Hi Rolando,

You'll need to remove the old blast datatypes from your datatypes_conf.xml file. If you haven't added any new datatypes manually yourself, you can copy the datatypes_conf.xml.sample file over of your datatypes_conf.xml file.

Also, in the future questions about local Galaxy instances should be sent to the galaxy-dev mailing list. 


Thanks for using Galaxy,

Dan


On Nov 12, 2012, at 10:31 PM, Rolando Mantilla wrote:

I'm having issues with the FASTQ_Groomer. What I have done it first I downloaded an SRA file created by an Ion torrent sequencer from the NCBI site. Then used the fastq-dump app from the NCBI site to covert the .sra file to .fastq file. When I uploaded the data into galaxy it recognized it as a fastq(as it should) but when I try to run the FASTQ groomer I get the message and warnings below. I also have already downloaded the the blast_datatypes tool from the tool_shed.
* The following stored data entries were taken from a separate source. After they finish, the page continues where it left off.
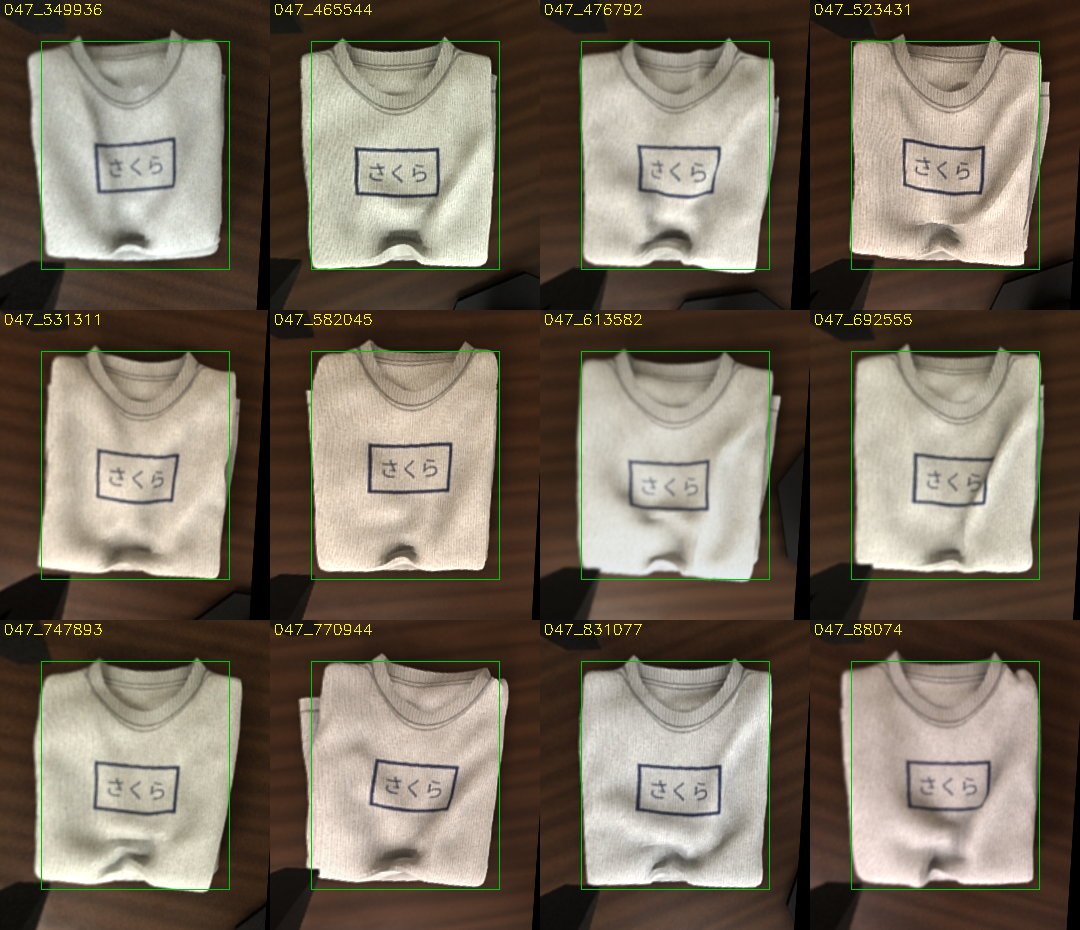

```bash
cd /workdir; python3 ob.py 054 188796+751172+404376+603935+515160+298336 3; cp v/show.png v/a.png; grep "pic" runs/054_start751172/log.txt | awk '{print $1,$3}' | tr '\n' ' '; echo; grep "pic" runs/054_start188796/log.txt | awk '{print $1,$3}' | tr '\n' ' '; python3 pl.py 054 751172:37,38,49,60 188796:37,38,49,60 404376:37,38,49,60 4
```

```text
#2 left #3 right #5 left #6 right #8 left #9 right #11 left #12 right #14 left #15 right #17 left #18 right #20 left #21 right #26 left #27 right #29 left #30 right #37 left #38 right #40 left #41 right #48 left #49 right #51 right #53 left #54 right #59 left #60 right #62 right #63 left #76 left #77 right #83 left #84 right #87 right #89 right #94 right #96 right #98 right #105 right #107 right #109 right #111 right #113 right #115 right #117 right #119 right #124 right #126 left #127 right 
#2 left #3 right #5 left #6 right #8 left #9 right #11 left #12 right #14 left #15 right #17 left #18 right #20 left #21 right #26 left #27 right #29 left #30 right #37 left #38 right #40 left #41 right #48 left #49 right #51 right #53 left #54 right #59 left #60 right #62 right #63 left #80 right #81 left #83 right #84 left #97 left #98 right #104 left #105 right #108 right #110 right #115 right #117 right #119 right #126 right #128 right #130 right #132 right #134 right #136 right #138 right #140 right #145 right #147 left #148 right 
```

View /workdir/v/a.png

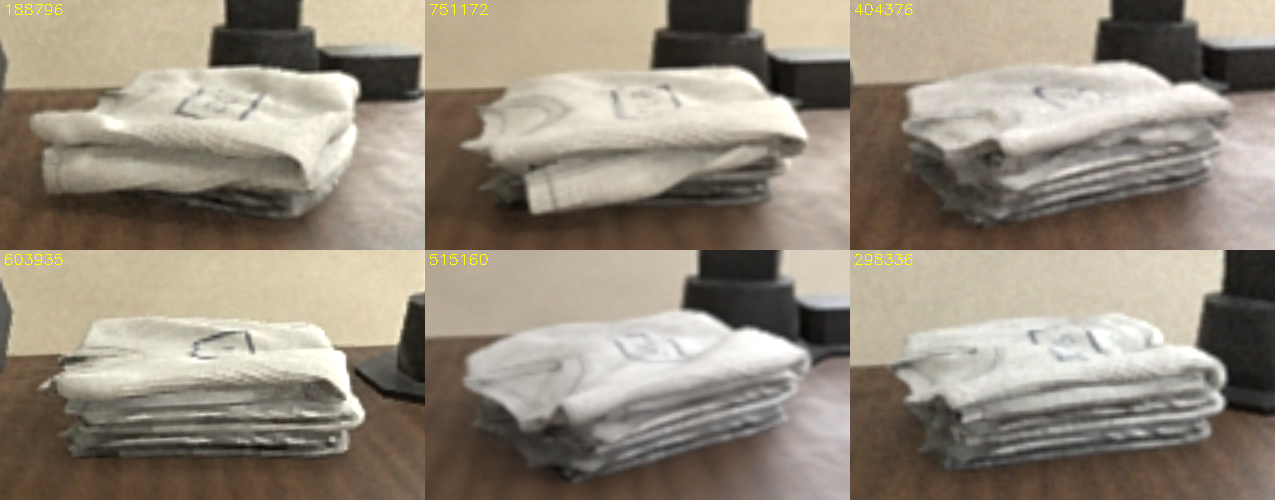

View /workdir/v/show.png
I truly don't know what the issue is, any help
An error occurred running this job: Groomed 12376 sanger reads into sanger reads.                                                                                                                              WARNING:galaxy.datatypes.registry:Error loading datatype with extension 'blastxml': 'module' object has no attribute 'BlastXml'                  WARNING:galaxy.datatypes.registry:Overriding conflicting datatype with extension 'blastxml', using datatype from /mnt/galaxyData/tmp/tmpdP_cZ7.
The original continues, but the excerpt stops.